Two-axis review of the diff between HEAD and a fixed point the user supplies:

  • Standards — does the code conform to this repo's documented coding standards?
  • Spec — does the code faithfully implement the originating issue / PRD / spec?

Both axes run as parallel sub-agents so they don't pollute each other's context, then this skill aggregates their findings.

The issue tracker should have been provided to you — run /setup-matt-pocock-skills if docs/agents/issue-tracker.md is missing.

Process

1. Pin the fixed point

Whatever the user said is the fixed point — a commit SHA, branch name, tag, main, HEAD~5, etc. If they didn't specify one, ask for it.

Capture the diff command once: git diff <fixed-point>...HEAD (three-dot, so the comparison is against the merge-base). Also note the list of commits via git log <fixed-point>..HEAD --oneline.

Before going further, confirm the fixed point resolves (git rev-parse <fixed-point>) and the diff is non-empty. A bad ref or empty diff should fail here — not inside two parallel sub-agents.

2. Identify the spec source

Look for the originating spec, in this order:

  1. Issue references in the commit messages (#123, Closes #45, GitLab !67, etc.) — fetch via the workflow in docs/agents/issue-tracker.md.
  2. A path the user passed as an argument.
  3. A PRD/spec file under docs/, specs/, or .scratch/ matching the branch name or feature.
  4. If nothing is found, ask the user where the spec is. If they say there isn't one, the Spec sub-agent will skip and report "no spec available".
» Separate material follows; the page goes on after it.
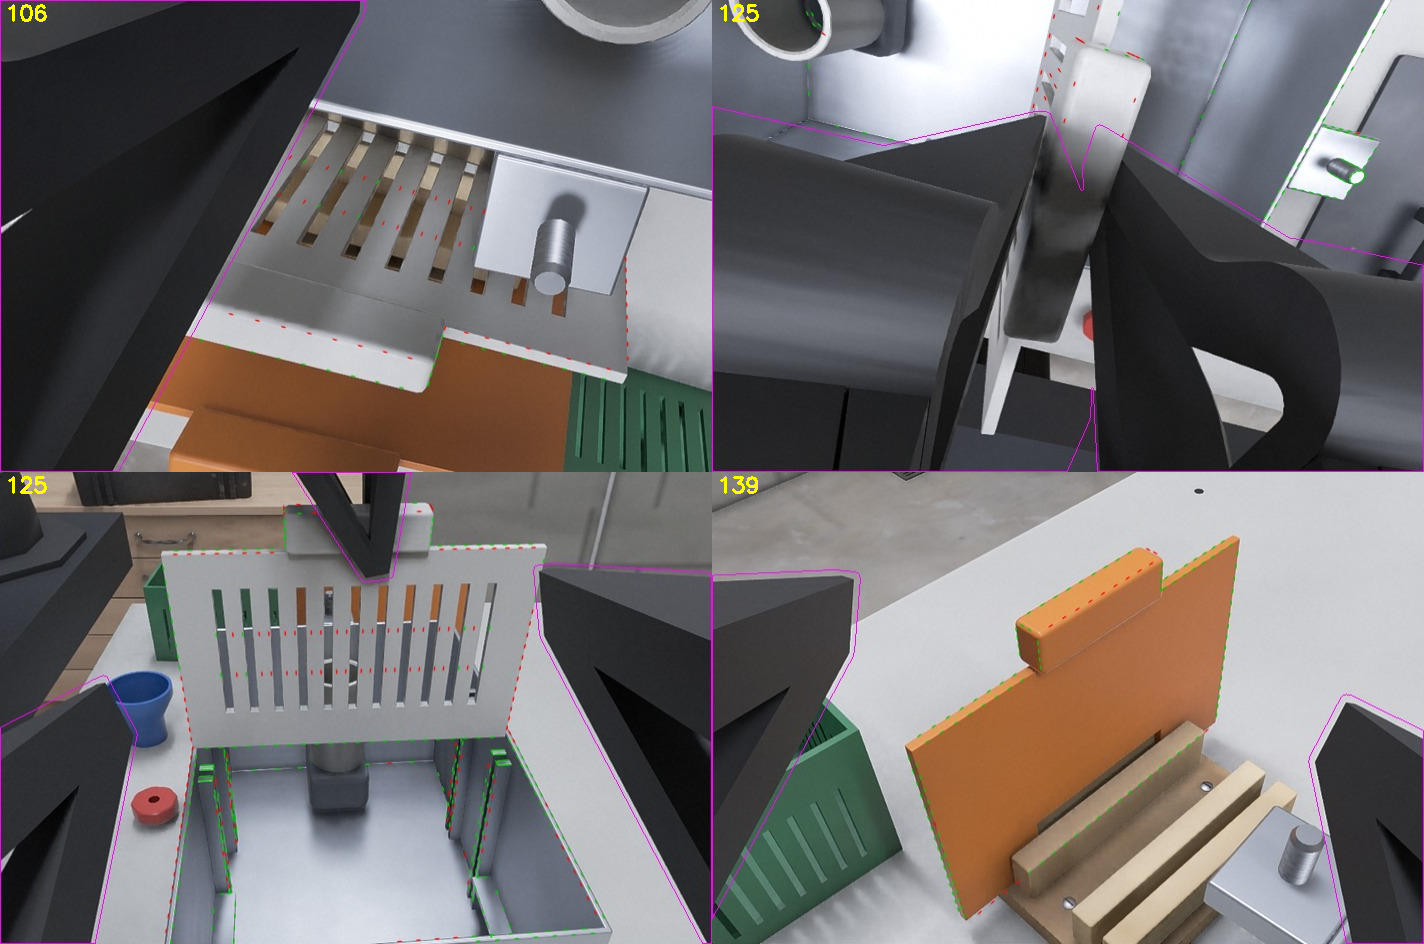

3. Identify the standards sources

Anything in the repo that documents how code should be written, such as CODING_STANDARDS.md or CONTRIBUTING.md.

4. Spawn both sub-agents in parallel

Send a single message with two Agent tool calls. Use the general-purpose subagent for both.

Standards sub-agent prompt — include:

  • The full diff command and commit list.
  • The list of standards-source files you found in step 3.
  • The brief: "Report — per file/hunk where relevant — every place the diff violates a documented standard. Cite the standard (file + the rule). Distinguish hard violations from judgement calls. Skip anything tooling enforces. Under 400 words."

Spec sub-agent prompt — include:

  • The diff command and commit list.
  • The path or fetched contents of the spec.
  • The brief: "Report: (a) requirements the spec asked for that are missing or partial; (b) behaviour in the diff that wasn't asked for (scope creep); (c) requirements that look implemented but where the implementation looks wrong. Quote the spec line for each finding. Under 400 words."

If the spec is missing, skip the Spec sub-agent and note this in the final report.

5. Aggregate

Present the two reports under ## Standards and ## Spec headings, verbatim or lightly cleaned. Do not merge or rerank findings — the two axes are deliberately separate (see Why two axes).

End with a one-line summary: total findings per axis, and the worst issue within each axis (if any). Don't pick a single winner across axes — that's the reranking the separation exists to prevent.

Why two axes

A change can pass one axis and fail the other:

  • Code that follows every standard but implements the wrong thing → Standards pass, Spec fail.
  • Code that does exactly what the issue asked but breaks the project's conventions → Spec pass, Standards fail.

Reporting them separately stops one axis from masking the other.